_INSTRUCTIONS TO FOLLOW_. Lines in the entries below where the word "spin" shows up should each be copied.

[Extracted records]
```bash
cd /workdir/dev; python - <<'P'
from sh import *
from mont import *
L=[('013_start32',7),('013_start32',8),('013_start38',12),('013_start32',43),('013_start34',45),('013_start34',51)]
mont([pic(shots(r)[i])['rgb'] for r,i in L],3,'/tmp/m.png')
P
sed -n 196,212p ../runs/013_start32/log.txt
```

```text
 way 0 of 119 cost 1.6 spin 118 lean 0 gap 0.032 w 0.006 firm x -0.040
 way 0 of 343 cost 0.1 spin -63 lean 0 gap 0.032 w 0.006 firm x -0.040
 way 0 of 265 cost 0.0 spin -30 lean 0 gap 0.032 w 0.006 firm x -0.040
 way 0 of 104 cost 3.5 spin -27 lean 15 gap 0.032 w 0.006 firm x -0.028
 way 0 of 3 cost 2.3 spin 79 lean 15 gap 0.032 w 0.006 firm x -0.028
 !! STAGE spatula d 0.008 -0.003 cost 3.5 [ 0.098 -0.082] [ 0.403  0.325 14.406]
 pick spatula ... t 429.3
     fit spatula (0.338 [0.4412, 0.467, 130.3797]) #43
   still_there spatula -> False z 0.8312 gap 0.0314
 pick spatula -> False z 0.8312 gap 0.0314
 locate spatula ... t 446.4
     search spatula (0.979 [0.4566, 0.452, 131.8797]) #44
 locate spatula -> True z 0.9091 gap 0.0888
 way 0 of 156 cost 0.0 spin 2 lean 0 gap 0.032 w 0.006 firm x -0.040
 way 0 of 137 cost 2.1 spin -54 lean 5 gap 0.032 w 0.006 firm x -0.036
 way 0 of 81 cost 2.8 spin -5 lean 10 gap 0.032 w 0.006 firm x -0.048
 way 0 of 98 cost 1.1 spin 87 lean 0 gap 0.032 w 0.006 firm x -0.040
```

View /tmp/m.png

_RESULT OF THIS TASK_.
 way 0 of 119 cost 1.6 spin 118 lean 0 gap 0.032 w 0.006 firm x -0.040
 way 0 of 343 cost 0.1 spin -63 lean 0 gap 0.032 w 0.006 firm x -0.040
 way 0 of 265 cost 0.0 spin -30 lean 0 gap 0.032 w 0.006 firm x -0.040
 way 0 of 104 cost 3.5 spin -27 lean 15 gap 0.032 w 0.006 firm x -0.028
 way 0 of 3 cost 2.3 spin 79 lean 15 gap 0.032 w 0.006 firm x -0.028
 way 0 of 156 cost 0.0 spin 2 lean 0 gap 0.032 w 0.006 firm x -0.040
 way 0 of 137 cost 2.1 spin -54 lean 5 gap 0.032 w 0.006 firm x -0.036
 way 0 of 81 cost 2.8 spin -5 lean 10 gap 0.032 w 0.006 firm x -0.048
 way 0 of 98 cost 1.1 spin 87 lean 0 gap 0.032 w 0.006 firm x -0.040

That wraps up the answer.